Fig. 3.

Depletion of α-COP reduces the release of APP fragments. (A) Combined results of ELISA measurements of murine Aβ−42 in N2a cells show decreased Aβ−42 in cell culture media from a clonal line with stable expression of shRNA against COPA (shCOPA) compared with a control clone expressing shRNA against GFP (shGFP). Similar results were detected from a clonal line of N2a cells expressing stably expressing human APP₆₉₅ in addition to the shRNA. Combined results of ELISA measurements of Aβ−42 in SH-SY5Y cells show a similar significant decrease in Aβ−42 from cells where the level of α-COP protein has been reduced by CRISPR editing of the COPA gene. (B) This graph depicts the combined results of multiple luciferase assays in SH-SY5Y cells expressing a reporter plasmid to measure the formation of the AICD following cleavage of APP₆₉₅ by γ-secretase.
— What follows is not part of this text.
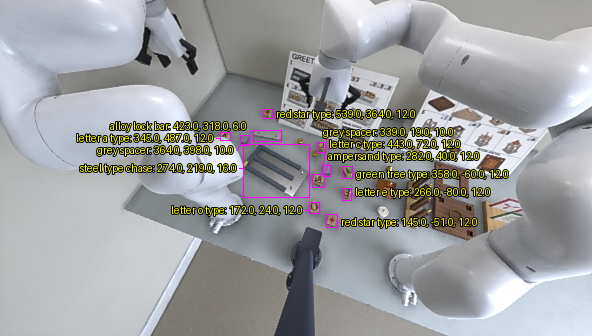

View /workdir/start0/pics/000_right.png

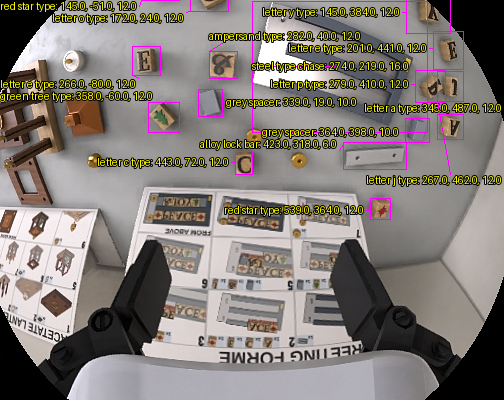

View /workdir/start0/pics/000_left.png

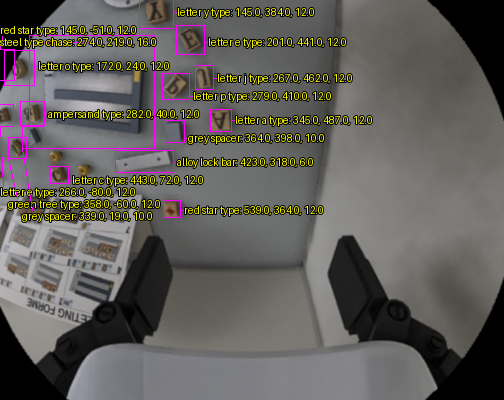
Reducing α-COP protein by CRISPR gene editing resulted in decreased luciferase signal compared with control cells expressing the pLentiCRISPRv2 with a nonspecific gRNA. (C) Quantitative RT-PCR shows that reducing the levels of α-COP in the presence of APP₆₉₅ induces modest ER stress compared with controls. Error bars represent standard error of the mean, and asterisk denotes statistical significance p < 0.05. n.s. = not significant.